13 Марта . Последний Божий день. Прощеный{88}. Василий Теплый.
Вечером заморозило, и отпечатки следов по рыхлому снегу остались, а новые по замерзшему снегу стали невидимы. Я все-таки вышел проведать Чистик, потому что день разгорался единственный. Наст «скипелся» на наст, и так слежалось, смерзлось, что нога нигде не проваливается. Насыпи от канав обнажились рыжие. Вокруг деревьев всюду кольца на снегу. Верхушки холмов пестрые. Дорога малоезженая обнажилась, а постоянные порыжели. Мало снега было зимой. Березы побурели, на голубом снегу, под голубым небом рощи берез прекрасны. Ели и сосны млеют на солнце и вороны орут. Распушилась пушица на ольхе, и вербы стоят готовые к празднику. Болотные кочки показали свои рыжие мохнатые головы. Флейта наткнулась на белых куропаток, я, услыхав их хохот, притаился под сосной, одна белая, как снег, спустилась на снег полянки и осталась на ней после выстрела. Зайчиха лохматая линяющая кралась от собаки в кустах.

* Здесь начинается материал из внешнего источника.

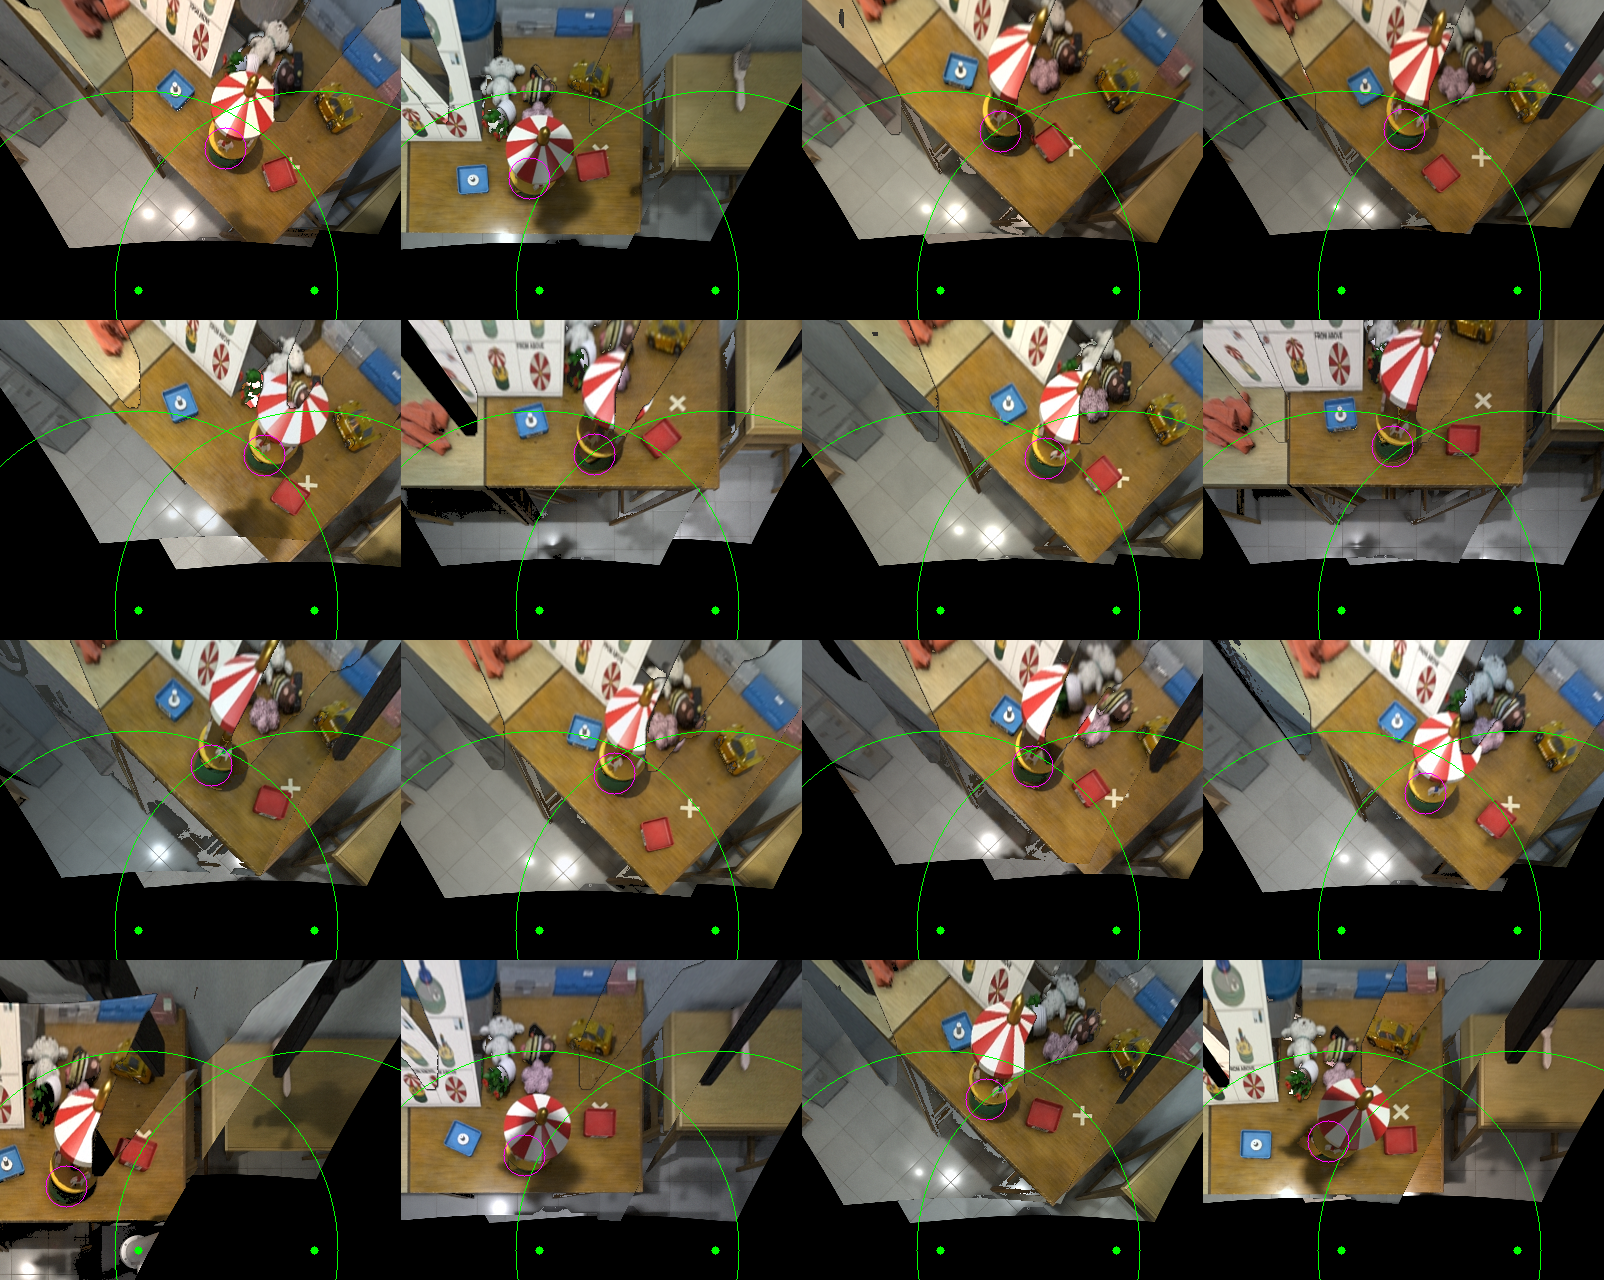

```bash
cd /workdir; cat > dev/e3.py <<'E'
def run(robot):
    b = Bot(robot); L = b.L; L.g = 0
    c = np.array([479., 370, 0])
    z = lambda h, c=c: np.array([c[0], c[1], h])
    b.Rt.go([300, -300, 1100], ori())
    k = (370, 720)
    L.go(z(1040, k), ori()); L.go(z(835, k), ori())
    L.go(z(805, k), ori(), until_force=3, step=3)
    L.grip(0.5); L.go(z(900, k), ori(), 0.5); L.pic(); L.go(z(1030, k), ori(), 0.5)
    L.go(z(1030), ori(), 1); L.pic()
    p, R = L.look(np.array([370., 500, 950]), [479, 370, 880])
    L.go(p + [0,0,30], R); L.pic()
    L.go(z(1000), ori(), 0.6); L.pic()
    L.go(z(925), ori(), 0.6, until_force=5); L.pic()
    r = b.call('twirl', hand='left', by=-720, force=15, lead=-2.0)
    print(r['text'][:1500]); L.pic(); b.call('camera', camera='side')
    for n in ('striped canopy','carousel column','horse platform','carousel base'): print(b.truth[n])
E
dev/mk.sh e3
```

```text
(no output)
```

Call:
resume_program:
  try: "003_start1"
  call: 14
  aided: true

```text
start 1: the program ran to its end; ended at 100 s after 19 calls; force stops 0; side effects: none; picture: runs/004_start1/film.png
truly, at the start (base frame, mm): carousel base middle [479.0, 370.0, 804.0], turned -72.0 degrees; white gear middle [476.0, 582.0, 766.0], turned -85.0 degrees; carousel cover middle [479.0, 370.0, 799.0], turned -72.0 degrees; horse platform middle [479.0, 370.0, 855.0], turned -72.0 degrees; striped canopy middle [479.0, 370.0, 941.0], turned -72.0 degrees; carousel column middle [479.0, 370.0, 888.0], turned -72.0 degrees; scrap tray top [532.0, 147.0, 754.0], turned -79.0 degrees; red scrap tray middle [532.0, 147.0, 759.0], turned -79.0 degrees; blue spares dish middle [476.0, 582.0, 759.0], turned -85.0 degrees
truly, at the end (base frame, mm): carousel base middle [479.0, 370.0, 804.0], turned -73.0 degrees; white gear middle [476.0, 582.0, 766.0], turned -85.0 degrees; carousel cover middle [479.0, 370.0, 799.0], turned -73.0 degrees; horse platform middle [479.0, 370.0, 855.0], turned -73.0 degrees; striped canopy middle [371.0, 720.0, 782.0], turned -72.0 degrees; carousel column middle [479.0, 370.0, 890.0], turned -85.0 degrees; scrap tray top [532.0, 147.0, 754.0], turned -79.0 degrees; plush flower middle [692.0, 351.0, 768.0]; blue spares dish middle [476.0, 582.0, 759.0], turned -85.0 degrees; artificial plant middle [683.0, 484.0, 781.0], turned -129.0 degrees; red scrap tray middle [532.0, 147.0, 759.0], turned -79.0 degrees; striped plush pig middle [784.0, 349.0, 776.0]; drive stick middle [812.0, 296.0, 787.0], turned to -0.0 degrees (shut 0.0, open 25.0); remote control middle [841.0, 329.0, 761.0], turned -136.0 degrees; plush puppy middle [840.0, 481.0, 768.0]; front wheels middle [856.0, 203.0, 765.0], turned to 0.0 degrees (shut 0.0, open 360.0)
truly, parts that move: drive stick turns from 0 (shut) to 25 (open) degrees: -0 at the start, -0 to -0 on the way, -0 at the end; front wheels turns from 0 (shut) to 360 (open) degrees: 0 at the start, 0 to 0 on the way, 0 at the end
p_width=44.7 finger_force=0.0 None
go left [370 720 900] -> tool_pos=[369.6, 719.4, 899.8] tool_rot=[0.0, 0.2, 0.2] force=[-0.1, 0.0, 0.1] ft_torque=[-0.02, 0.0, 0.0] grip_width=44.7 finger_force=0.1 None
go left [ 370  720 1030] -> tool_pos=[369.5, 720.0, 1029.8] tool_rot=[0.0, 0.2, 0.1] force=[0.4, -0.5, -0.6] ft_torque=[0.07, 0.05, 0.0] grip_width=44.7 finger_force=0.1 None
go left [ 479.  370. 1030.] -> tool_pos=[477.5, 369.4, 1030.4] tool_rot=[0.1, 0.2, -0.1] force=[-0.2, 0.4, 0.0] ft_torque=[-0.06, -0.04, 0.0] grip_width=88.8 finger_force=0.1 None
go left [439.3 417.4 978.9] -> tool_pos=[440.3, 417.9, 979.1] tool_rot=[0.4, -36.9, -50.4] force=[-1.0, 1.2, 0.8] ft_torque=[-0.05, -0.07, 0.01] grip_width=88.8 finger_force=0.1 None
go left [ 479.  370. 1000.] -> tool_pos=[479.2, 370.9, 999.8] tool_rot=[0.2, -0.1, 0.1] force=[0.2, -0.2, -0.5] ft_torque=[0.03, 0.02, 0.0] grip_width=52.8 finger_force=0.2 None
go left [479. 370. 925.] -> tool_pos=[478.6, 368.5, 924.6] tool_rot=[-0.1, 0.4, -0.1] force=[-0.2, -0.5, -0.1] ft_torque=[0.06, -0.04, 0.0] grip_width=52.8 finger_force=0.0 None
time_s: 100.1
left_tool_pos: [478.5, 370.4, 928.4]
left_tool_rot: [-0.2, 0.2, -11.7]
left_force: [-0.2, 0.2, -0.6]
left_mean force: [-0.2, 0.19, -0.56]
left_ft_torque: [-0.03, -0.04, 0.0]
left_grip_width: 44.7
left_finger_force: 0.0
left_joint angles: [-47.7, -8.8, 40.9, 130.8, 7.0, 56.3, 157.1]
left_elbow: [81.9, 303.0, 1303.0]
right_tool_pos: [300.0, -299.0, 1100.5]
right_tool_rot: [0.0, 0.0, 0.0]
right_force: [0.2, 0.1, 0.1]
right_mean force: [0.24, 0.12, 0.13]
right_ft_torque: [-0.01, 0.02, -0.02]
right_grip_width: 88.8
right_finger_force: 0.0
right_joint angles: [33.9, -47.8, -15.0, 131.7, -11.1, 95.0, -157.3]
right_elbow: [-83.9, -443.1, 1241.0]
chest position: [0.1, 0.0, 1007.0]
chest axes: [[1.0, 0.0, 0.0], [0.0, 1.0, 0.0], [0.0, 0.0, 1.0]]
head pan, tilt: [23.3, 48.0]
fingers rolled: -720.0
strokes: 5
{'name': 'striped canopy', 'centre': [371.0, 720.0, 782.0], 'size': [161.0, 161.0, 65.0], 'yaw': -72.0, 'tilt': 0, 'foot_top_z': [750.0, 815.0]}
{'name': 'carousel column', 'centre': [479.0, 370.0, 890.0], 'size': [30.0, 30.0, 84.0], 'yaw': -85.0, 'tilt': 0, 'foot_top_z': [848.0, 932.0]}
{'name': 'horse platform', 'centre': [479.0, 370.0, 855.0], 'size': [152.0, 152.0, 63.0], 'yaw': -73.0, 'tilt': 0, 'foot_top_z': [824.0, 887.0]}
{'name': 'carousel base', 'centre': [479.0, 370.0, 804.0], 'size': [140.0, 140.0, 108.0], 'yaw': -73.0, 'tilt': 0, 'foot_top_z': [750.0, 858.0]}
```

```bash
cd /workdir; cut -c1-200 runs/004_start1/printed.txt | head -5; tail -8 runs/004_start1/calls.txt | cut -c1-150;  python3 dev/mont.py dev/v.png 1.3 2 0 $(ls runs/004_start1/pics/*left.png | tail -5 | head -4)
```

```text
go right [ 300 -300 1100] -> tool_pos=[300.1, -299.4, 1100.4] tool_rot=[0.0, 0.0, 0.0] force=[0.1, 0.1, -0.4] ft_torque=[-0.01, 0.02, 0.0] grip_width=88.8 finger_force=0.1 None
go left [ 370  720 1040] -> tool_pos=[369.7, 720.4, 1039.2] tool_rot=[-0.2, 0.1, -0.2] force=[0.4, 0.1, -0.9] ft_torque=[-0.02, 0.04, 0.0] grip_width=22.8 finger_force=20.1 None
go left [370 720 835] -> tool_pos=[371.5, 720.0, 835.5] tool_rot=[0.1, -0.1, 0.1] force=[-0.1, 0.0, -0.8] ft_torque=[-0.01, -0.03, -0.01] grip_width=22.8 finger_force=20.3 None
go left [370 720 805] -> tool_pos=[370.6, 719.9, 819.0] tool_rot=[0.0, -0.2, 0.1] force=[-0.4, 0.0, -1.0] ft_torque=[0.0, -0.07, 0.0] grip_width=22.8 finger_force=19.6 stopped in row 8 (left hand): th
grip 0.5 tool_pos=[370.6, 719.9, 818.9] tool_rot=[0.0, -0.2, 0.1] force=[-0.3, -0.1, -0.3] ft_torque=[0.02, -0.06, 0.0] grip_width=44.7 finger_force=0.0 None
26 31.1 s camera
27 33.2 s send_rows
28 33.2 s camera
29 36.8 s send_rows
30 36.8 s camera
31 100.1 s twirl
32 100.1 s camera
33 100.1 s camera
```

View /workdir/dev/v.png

Ослепительно ярко и очень больно глазам.
Мне вчера сказал мужик:
— Не узнал бы тебя, брат.
— А что?
— Заовинел ты как-то… — вернее, замужичел, облохматился, зарос (или он хотел сказать, что как дымится овин, так дымятся мои волосы, начинающие седеть: заовинел).
Не все ли равно? разве во мне дело, каким я кажусь, зато изнутри так хорошо в такой день. Ведь уже целых три часа свету прибавилось, и день стал такой широкий, будто в море выплыл из берегов узкой реки.
Еловский старик рассказывал:
— Чем все это кончится? вот и Ленин, сказывают, ходил спрашивать ворожею: «Чем, — говорит, — это кончится?» — «Молот — Серп, — сказала ворожея, — читай наоборот». Ленин прочитал, и вышло, что кончится царизмом.
— Престолом, — прочитали мы.
— Ну, престолом, все равно.
— Так, стало быть, царя хотят.
— Ну, царя не царя, а президента.
— А как же престолом-то?
— Что же, а разве у президента не будет престола?